With over 114-116 people dying every day in the US of Stage IV Metastatic Breast Cancer (MBC), it is not surprising that those of us who are more engaged in the community will then know one or more of those people. What has made these deaths even more difficult in 2020 and 2021 is that the opportunities to have seen our dear friends in person has likely disappeared due to COVID.
For me, the last time I saw Alyson outside of zoom meetings was in December of 2019 at the San Antonio Breast Cancer Symposium (SABCS) and any option to have seen her in 2020 and 2021 before her death was canceled. The grief I felt at having lost the opportunity to have given her one more hug just increases the grief at the loss of her amazingness in the world.

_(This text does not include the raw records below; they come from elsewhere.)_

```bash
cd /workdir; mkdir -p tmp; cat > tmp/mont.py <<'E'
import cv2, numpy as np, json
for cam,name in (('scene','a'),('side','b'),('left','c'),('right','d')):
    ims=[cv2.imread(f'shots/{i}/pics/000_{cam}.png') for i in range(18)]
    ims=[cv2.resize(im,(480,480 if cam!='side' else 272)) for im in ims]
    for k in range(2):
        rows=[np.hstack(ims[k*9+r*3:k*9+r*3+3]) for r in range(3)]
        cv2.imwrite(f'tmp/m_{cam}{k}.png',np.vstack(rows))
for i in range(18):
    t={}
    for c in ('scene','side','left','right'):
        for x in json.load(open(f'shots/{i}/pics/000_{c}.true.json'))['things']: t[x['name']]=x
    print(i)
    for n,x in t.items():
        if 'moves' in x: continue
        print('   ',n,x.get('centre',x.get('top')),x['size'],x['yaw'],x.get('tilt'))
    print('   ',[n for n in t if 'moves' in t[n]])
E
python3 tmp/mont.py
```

For the last two years, the podcast Our MBC Life has put together a “We Remember” episode, where we have an opportunity to memorialize and remember those we’ve lost. I had the opportunity to share about Alyson and also to read some poems from Anya Silver. I hope you will take the opportunity to listen and learn about the brave souls we all miss from this world.
Thank you! I signed up as a member of the Facebook group.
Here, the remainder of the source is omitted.